O objetivo era deter o constante fluxo de gente para o lado ocidental, migração que fizera com que,
entre 1949 e 1961, bem mais de 2,6 milhões de alemães-orientais escapassem para a República
Federal. De certo forma isto se explica não só pela diferença dos regimes, como também pelo fato
de ter havido uma extraordinária recuperação econômica do lado ocidental: o Wirtschaftwunde, o
milagre econômico dos anos 50/60. Afinal era naquela parte do país que os grandes complexos
industriais do Ruhr, com suas minas, suas forjas, seu aço, e seus trabalhadores especializados,
estavam.
Desde que as potências ocidentais, a partir de 1948, devido à Guerra Fria, decidiram não mais punir
a Alemanha, cessando a desmontagem e o translado das suas fábricas, removidas então a título de
indenização de guerra, o lado ocidental galopou em direção à prosperidade.
A outra parte não só estava ocupada pela URSS, que sangrara horrivelmente na luta contra o
nazismo, como se viu espoliada das poucas instalações fabris que lá restaram depois da guerra.
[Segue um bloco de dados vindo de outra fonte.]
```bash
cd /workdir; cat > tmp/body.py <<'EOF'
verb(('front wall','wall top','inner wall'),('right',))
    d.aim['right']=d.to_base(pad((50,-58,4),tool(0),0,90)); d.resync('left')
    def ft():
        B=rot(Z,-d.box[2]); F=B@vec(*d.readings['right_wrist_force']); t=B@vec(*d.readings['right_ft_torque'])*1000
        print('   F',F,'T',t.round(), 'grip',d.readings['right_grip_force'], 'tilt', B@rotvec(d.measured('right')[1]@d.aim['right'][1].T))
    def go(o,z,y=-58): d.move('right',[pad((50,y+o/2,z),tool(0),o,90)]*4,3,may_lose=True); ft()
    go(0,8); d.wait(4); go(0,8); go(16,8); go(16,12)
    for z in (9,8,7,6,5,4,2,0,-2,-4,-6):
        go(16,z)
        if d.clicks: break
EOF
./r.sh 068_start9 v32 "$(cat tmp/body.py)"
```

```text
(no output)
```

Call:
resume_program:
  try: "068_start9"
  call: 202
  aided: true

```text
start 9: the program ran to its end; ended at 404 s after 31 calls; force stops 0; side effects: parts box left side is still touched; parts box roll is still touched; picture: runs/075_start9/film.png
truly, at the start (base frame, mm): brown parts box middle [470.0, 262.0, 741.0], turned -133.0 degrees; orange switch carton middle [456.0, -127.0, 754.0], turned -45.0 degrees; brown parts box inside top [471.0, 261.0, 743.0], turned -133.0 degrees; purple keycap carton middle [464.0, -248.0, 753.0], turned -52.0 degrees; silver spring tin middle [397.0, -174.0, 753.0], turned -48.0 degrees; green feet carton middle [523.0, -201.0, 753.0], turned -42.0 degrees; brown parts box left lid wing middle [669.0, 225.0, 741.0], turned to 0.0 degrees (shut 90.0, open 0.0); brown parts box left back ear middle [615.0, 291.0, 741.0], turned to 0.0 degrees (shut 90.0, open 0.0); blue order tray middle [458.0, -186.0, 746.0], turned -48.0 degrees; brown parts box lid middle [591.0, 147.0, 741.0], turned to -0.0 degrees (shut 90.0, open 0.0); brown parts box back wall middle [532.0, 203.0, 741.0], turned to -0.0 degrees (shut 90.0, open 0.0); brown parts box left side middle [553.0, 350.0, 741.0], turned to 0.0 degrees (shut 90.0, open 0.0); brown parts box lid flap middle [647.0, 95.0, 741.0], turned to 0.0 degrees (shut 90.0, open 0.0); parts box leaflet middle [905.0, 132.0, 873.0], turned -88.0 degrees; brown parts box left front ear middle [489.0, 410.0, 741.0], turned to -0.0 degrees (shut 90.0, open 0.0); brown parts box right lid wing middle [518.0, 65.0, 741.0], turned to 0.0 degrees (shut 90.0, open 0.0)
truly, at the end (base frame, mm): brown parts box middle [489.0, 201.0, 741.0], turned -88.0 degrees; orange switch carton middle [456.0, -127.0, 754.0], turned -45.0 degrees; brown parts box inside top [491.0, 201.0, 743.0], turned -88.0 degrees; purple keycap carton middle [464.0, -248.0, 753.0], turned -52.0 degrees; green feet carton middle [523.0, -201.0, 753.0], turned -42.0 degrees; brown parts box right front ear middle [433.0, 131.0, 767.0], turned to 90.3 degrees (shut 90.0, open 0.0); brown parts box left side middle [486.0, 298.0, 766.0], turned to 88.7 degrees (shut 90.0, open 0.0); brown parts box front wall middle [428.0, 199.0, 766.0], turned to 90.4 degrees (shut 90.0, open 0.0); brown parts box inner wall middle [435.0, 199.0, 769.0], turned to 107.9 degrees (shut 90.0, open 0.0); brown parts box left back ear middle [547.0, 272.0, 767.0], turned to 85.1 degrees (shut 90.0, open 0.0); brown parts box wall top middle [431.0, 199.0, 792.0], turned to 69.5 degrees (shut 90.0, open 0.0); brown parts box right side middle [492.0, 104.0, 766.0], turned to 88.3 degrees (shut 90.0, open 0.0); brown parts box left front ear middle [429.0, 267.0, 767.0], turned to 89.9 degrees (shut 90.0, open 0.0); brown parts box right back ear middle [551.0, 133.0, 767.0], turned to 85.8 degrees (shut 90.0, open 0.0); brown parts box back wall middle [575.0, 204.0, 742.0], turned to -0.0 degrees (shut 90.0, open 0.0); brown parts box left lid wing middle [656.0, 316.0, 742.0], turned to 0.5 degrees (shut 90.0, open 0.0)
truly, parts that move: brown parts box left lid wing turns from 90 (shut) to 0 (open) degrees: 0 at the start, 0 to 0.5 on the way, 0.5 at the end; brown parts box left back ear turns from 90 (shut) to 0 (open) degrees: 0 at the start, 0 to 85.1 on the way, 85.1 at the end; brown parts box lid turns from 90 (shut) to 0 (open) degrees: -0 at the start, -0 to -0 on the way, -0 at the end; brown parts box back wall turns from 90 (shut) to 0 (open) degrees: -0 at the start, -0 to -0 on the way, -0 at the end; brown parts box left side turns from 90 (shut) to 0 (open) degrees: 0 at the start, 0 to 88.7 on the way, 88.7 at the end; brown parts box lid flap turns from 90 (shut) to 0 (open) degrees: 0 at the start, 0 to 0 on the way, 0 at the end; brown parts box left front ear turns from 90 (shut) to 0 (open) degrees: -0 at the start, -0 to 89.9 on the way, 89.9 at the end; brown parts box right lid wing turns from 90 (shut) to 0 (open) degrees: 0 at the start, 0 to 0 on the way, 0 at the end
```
Apesar do repúdio geral à tese da pastorização da Alemanha, defendida certa vez por Hans
Morgenthau, o conselheiro de F.D. Roosevelt – que pregava como a melhor política do pós-guerra
converter os alemães em mansos criadores de ovelhas e plantadores de repolhos –, foi do lado
soviético onde isso foi de fato quase levado a efeito nos decênios que se seguiram ao pós-guerra.
Pelo menos até 1961.
Quanto à sensação de viver-se assim encarcerado, por anos a fio, numa metade de uma enorme
cidade tornada o maior campo de presos civis do mundo, nada melhor do que os versos de Uwe
Kolbe, do seu Hineinberon, de 1980, ao tempo em que ele ainda era um jovem poeta. Empinando-se
do alto do muro, ele procurava olhar para bem distante, vendo no horizonte, ao longe, as terras
exuberantes em meio a planícies com belas árvores vermelhas, enquanto cabia aos seus, lamentou
ele, espremerem-se num reduzido torrão verde, com árvores negras, em meio à paisagem de arame
farpado, onde o vento era cruel, duro, só tendo os pássaros como amigos.